RE: You are NOT alone, but impatience and

The same things happen when the hardware and power supplies are improved and when the machine is made totally headless without any form of display etc. The same things also happen with cpu core isolation and priority re-assignment.

I can offer assurances based on experience, not speculation, that a system using an industrial-quality CPU c/w a good linear power supply and configured as you suggest benefits greatly from the measures Serge and others describe under the general heading of "OS Slimming".

As an example, simply removing the Resources in a small number of key OS files such as shell32.dll can radically change the sound quality of a PC-based system. If, as happens, the changes are not uniformly for the better, the remedy lies elsewhere.

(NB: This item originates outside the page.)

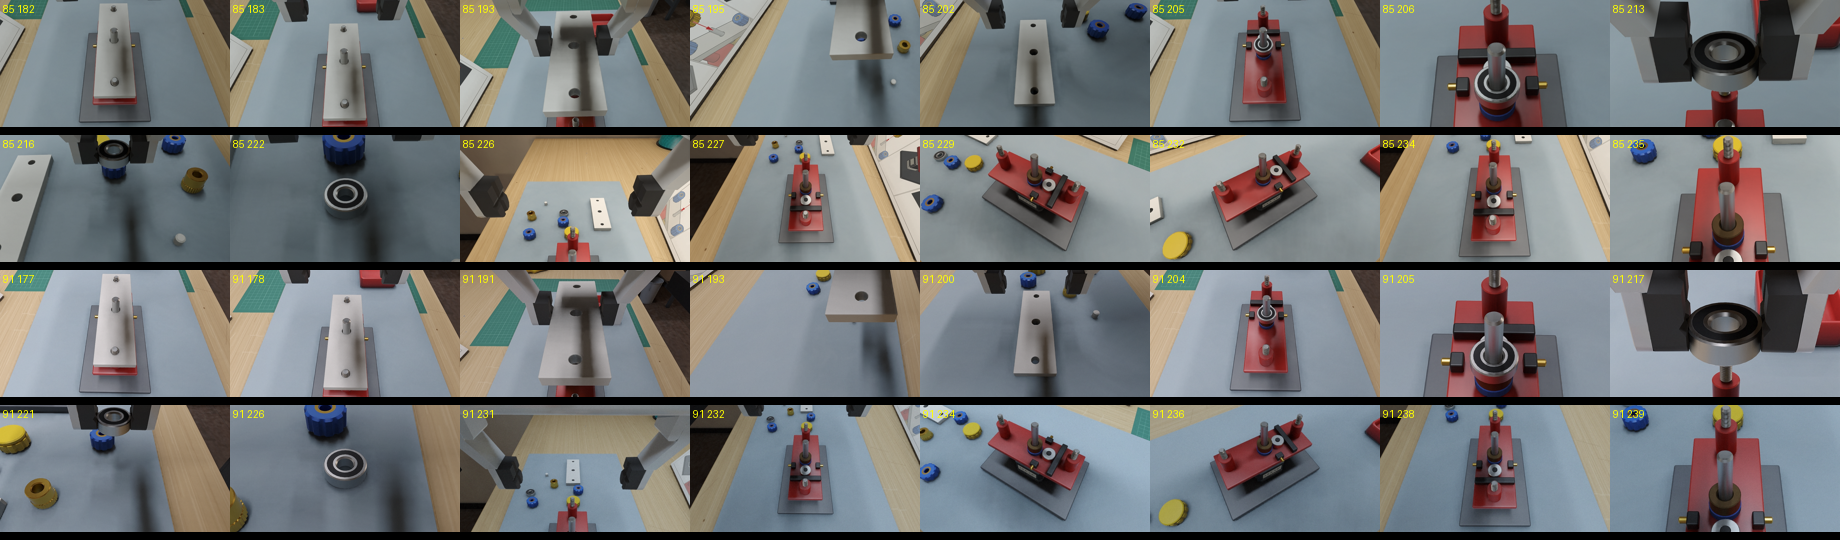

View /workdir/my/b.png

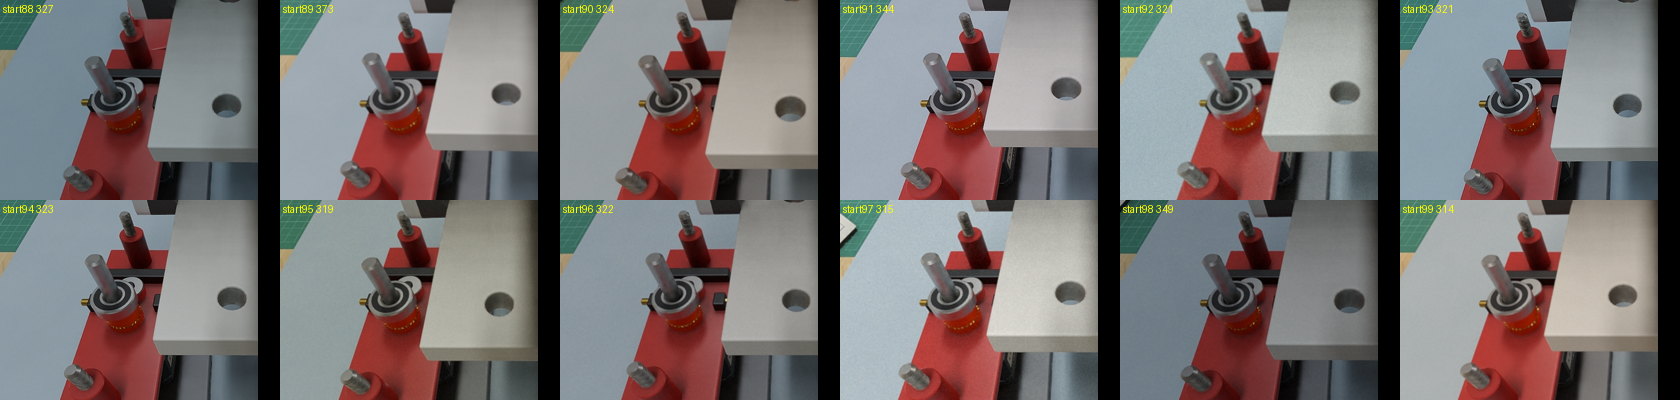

To argue otherwise is to introduce a logical absurdity - that the presence of software crud with no function in a dedicated audio system (and precious little in a workaday one) is a prerequisite to optimal performance.

The notion is IMFFHO too fatuous to discuss but, if you find it hard to accept, just try opening the likes of shell32.dll in a Resource Editor. In, say, the XP Pro version you'll find dozens of bitmaps for Win 2K and XP Embedded and scores of icons neither of us has ever seen on any monitor.


cMP sticks to low quality power supplies and allegedly defeats jitter using standard pc hardware.

No such claim is made. I don't know why you and others feel so strongly the urge to talk nonsense about the cMP2 approach - it's not as if you've ever heard one. What are you so frightened of?

In any case, "OS Slimming" has little to do with cics's approach except insofar as the latter provided a starting point for the former. As it goes, I suspect cics agrees with you on this one. Which makes you both wrong, I fear.

And while we're at it, the notion of deleting superfluous resources has nothing to do with cics - it was first suggested by a lad from France who seems to have quit the forum shortly after describing his results.

You have 100 variables, how many permutations are there to adopt? 100 x 99 x98 ------ all the way to x1!

You'll need to clarify that one. I fear you won't.